Fiona Culley, BSc, RGN, DPSN, CertEd (FE), is senior lecturer in nursing, University of Hertfordshire

Nurses who care for or treat people with compromised tissue viability face great challenges in an increasingly litigious climate. Making a Difference (Department of Health, 1999) outlines the changing roles of nurses, midwives and health visitors, all of which are associated with greater levels of accountability. With the introduction of clinical governance, the Health Act 1999 imposed a statutory duty for the maintenance of quality care on health authorities, trusts and primary care groups.


Nurses who care for or treat people with compromised tissue viability face great challenges in an increasingly litigious climate. Making a Difference (Department of Health, 1999) outlines the changing roles of nurses, midwives and health visitors, all of which are associated with greater levels of accountability. With the introduction of clinical governance, the Health Act 1999 imposed a statutory duty for the maintenance of quality care on health authorities, trusts and primary care groups.



These changes have increased the need for structured risk-management strategies that protect both patients and practitioners.



Quality and accountability are brought together in definitions of clinical governance. Nurses and other health care professionals can contribute by accessing appropriate information to support care and treatment decisions, and implementing policy monitoring through clinical risk management.

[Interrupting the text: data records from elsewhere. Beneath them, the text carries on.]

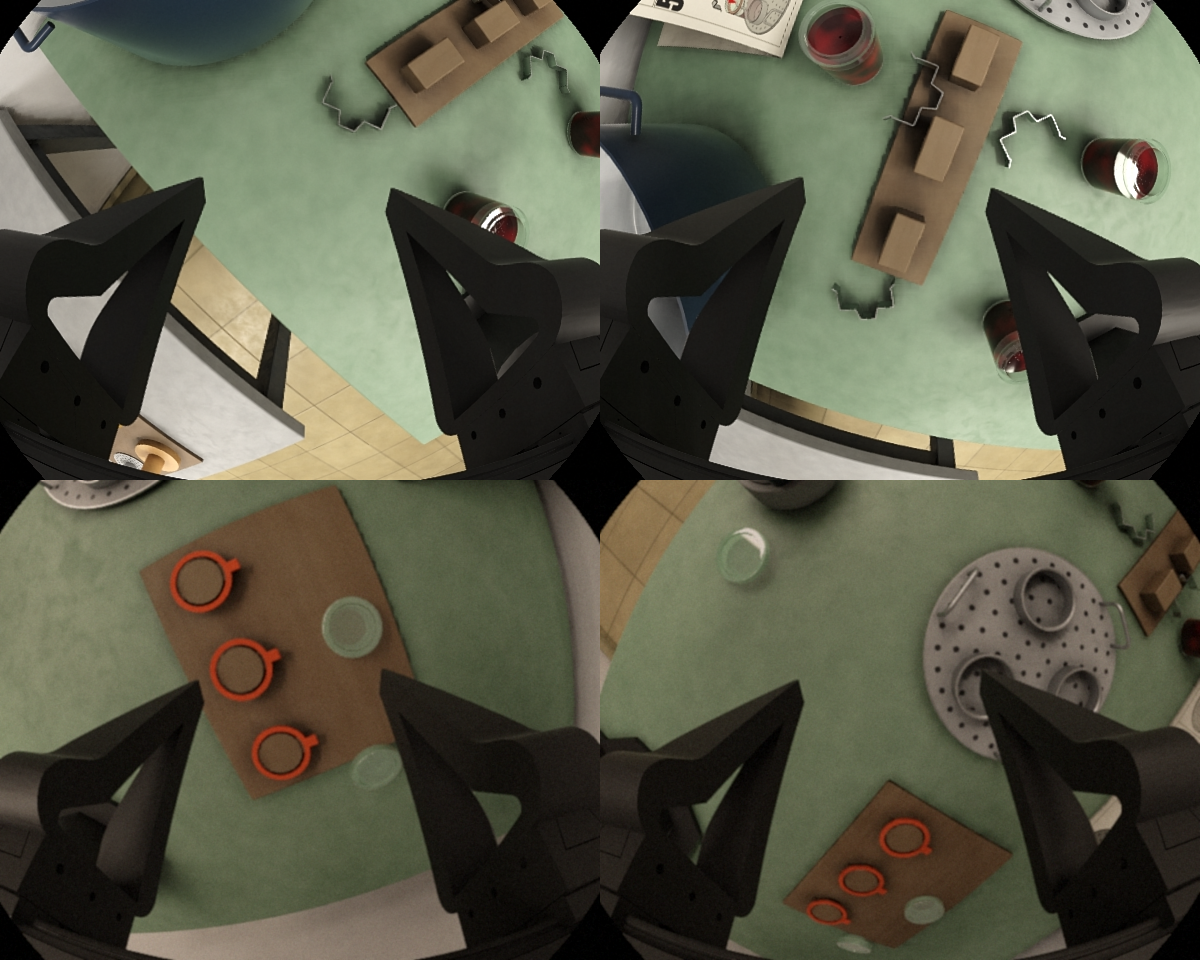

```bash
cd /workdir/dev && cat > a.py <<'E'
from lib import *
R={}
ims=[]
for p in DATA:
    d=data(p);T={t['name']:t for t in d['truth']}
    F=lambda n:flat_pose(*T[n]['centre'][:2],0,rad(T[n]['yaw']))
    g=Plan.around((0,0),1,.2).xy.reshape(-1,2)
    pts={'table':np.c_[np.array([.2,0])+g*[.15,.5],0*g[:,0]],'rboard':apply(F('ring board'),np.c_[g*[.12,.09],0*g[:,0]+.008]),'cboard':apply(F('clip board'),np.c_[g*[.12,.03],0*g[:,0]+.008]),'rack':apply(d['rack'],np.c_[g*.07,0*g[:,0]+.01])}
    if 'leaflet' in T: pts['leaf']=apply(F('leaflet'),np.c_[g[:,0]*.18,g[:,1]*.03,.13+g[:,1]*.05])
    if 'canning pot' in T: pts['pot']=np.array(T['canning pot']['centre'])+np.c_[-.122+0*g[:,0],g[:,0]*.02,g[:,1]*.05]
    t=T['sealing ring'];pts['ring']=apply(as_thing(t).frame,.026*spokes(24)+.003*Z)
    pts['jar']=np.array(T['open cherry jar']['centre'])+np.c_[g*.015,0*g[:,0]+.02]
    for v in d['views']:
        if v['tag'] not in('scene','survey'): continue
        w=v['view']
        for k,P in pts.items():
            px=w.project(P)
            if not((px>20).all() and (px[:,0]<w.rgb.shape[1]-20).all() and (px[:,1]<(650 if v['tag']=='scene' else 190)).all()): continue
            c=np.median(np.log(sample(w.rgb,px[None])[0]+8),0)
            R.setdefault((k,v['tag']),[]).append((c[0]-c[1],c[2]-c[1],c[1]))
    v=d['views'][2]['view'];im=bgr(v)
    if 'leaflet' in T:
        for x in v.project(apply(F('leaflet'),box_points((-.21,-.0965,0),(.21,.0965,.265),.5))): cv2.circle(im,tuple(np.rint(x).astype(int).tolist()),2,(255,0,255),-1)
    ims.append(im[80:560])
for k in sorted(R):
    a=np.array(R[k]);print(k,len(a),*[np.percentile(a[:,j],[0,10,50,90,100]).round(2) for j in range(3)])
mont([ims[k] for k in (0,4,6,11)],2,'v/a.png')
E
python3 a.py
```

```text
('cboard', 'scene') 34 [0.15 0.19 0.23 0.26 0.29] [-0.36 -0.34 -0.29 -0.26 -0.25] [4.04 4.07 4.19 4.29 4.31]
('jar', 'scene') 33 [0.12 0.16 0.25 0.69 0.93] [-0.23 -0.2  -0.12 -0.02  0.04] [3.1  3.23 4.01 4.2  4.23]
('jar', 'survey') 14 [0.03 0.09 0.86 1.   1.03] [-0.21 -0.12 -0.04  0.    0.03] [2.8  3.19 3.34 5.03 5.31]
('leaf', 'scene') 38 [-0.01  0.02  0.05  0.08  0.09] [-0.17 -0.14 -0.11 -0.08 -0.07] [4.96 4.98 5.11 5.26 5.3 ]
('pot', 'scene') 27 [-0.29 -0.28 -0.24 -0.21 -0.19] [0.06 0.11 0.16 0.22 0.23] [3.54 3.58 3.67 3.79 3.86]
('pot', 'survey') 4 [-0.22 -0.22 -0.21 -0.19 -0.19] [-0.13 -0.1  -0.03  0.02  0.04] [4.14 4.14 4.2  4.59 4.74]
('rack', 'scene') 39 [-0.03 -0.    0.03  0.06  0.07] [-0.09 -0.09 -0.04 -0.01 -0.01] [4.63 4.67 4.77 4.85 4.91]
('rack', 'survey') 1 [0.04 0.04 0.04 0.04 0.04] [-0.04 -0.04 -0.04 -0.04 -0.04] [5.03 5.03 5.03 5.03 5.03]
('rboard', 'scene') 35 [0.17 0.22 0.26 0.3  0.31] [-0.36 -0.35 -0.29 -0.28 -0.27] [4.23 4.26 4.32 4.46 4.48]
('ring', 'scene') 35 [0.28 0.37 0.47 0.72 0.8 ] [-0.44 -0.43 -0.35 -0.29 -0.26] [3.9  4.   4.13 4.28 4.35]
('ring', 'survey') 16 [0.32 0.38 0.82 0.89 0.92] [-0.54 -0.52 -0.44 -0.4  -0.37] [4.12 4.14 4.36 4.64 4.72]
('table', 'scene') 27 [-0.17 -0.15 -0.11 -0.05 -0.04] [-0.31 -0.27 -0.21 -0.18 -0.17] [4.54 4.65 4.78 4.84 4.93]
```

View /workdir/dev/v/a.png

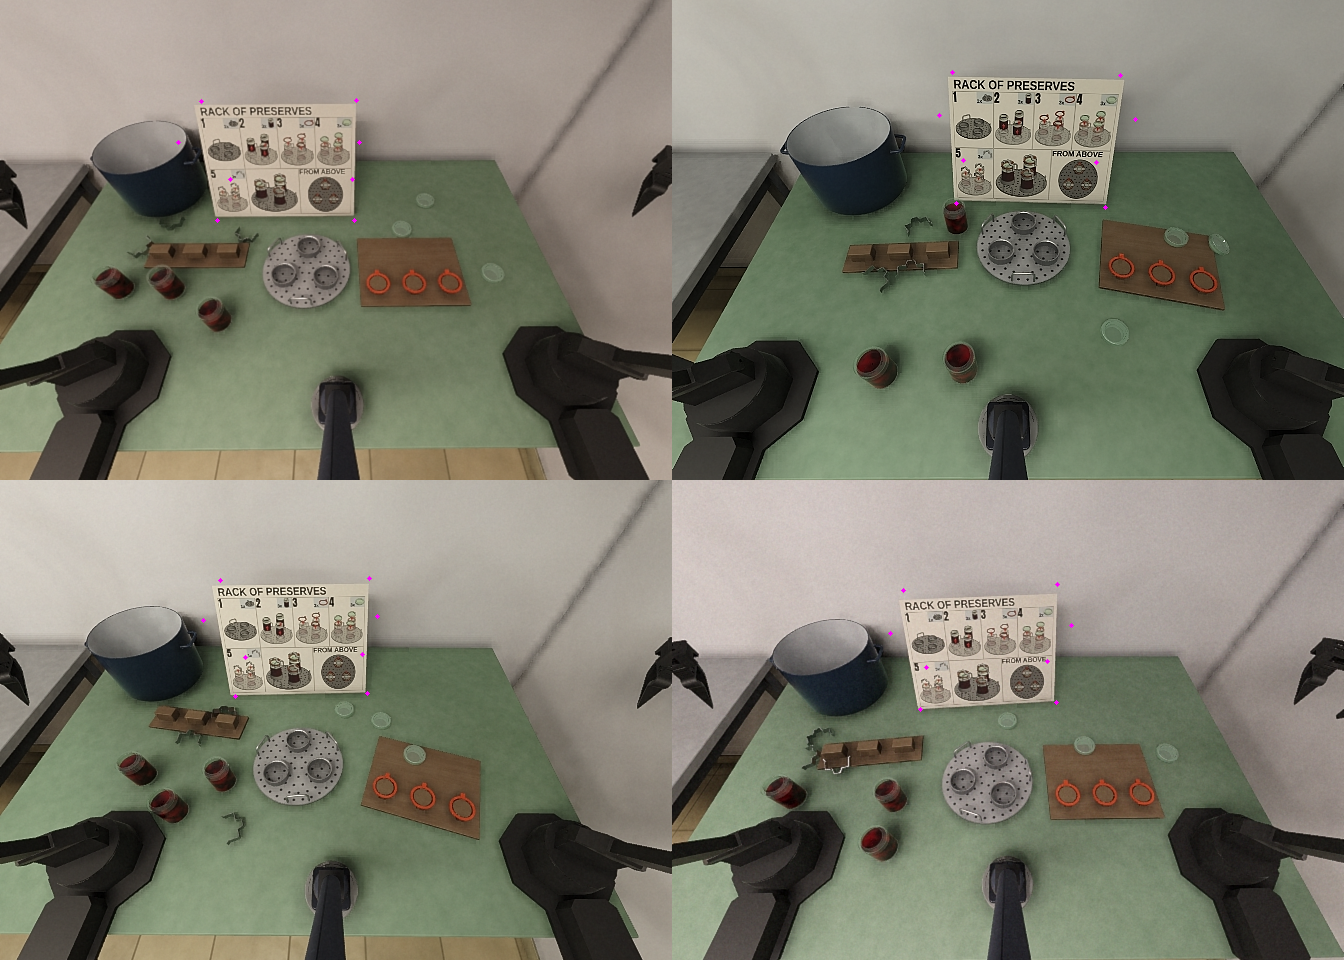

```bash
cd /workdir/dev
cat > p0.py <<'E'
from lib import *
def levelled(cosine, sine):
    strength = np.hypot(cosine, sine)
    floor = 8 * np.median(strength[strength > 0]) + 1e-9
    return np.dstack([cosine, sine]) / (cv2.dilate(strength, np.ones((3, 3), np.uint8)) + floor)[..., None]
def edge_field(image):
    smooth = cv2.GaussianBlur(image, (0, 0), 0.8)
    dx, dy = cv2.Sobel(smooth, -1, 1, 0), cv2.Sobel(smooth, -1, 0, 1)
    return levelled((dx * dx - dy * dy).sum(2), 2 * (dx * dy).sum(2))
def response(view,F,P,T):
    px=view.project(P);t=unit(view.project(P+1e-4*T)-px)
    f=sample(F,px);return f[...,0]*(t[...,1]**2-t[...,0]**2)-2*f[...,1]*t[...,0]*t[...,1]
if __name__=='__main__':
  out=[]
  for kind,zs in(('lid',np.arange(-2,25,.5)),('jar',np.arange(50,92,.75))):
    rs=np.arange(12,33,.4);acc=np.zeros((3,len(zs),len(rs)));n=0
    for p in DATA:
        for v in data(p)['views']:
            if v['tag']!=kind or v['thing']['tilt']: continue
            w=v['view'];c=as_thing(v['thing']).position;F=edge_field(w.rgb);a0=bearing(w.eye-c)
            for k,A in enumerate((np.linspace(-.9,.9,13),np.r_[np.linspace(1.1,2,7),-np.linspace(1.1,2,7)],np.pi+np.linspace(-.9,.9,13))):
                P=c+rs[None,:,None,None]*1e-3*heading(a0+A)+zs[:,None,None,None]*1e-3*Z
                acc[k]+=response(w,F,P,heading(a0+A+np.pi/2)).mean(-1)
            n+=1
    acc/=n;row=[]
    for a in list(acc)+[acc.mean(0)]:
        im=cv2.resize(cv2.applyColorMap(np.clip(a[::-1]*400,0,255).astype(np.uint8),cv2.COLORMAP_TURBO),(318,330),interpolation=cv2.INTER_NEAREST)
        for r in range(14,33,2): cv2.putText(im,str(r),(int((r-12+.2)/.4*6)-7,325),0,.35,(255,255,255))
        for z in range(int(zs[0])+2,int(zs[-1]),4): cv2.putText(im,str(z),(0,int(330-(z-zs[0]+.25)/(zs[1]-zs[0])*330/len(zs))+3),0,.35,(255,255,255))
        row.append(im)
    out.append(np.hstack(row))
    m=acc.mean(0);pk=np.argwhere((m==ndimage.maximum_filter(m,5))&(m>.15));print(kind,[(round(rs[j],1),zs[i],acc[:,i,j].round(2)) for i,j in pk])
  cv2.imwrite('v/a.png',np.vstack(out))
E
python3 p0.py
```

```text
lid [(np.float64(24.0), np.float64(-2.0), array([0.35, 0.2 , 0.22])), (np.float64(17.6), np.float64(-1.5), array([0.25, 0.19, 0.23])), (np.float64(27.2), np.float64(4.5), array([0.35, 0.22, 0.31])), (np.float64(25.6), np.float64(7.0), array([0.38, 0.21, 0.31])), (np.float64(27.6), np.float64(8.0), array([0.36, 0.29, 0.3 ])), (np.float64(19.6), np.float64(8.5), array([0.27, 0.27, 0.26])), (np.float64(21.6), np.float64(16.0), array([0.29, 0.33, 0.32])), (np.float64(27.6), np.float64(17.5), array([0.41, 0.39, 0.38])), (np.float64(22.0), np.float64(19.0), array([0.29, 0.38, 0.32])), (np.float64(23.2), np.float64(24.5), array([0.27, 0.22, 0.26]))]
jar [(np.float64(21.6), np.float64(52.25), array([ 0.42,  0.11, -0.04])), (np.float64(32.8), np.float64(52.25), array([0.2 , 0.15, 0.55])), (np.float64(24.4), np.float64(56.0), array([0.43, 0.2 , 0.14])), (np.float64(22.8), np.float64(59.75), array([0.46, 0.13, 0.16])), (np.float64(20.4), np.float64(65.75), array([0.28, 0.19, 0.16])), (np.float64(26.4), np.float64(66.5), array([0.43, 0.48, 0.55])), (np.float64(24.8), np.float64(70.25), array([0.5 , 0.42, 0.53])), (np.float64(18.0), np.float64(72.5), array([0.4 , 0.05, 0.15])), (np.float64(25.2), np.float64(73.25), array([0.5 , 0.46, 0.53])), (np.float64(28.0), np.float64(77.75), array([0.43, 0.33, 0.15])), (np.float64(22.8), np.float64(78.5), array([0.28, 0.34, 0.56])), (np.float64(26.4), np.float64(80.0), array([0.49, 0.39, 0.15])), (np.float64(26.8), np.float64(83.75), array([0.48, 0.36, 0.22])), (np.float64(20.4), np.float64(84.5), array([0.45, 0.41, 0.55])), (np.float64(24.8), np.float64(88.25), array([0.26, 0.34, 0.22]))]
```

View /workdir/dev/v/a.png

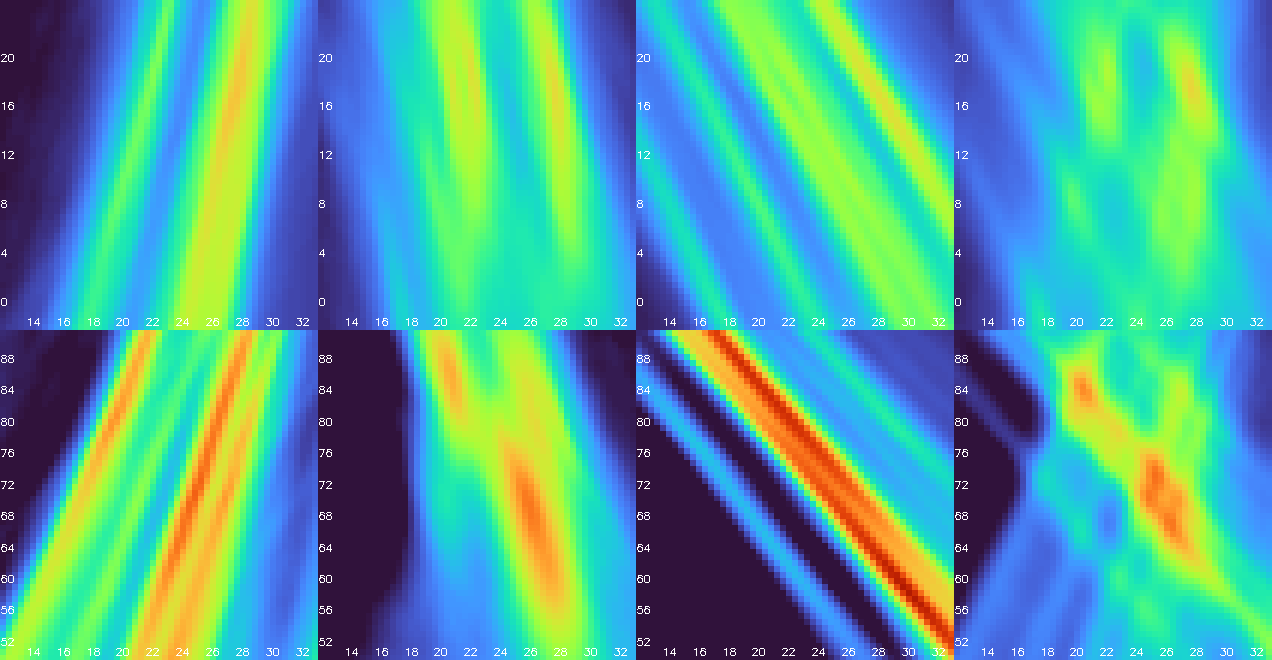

Setting national and local standards and learning the lessons of past incidents are also important aspects of clinical governance (Lugon and Secker-Walker, 1999).



The lessons to be learnt
In relation to tissue viability, a number of lessons have been learnt, particularly regarding pressure ulcers. Tingle (1997) reports several cases of poor pressure area care in UK acute hospital trusts and nursing homes. Poor communication, insufficient documentation and non-reflective practice were contributory factors in all cases, and awards of between £4,500 and £12,500 were paid in compensation for pain and suffering and inadequate risk assessment.



Tingle reports that the same issues were raised in several complaints submitted to the Health Service Commissioner, who since 1996 has had the power to investigate complaints about clinical judgements as well as other aspects of health care delivery.



These and other cases highlight the need for appropriate risk assessment, not only in the narrower context of specific clinical hazards but also in the broader sense of how the environment of care, skill mix and resources can become the basis for a claim.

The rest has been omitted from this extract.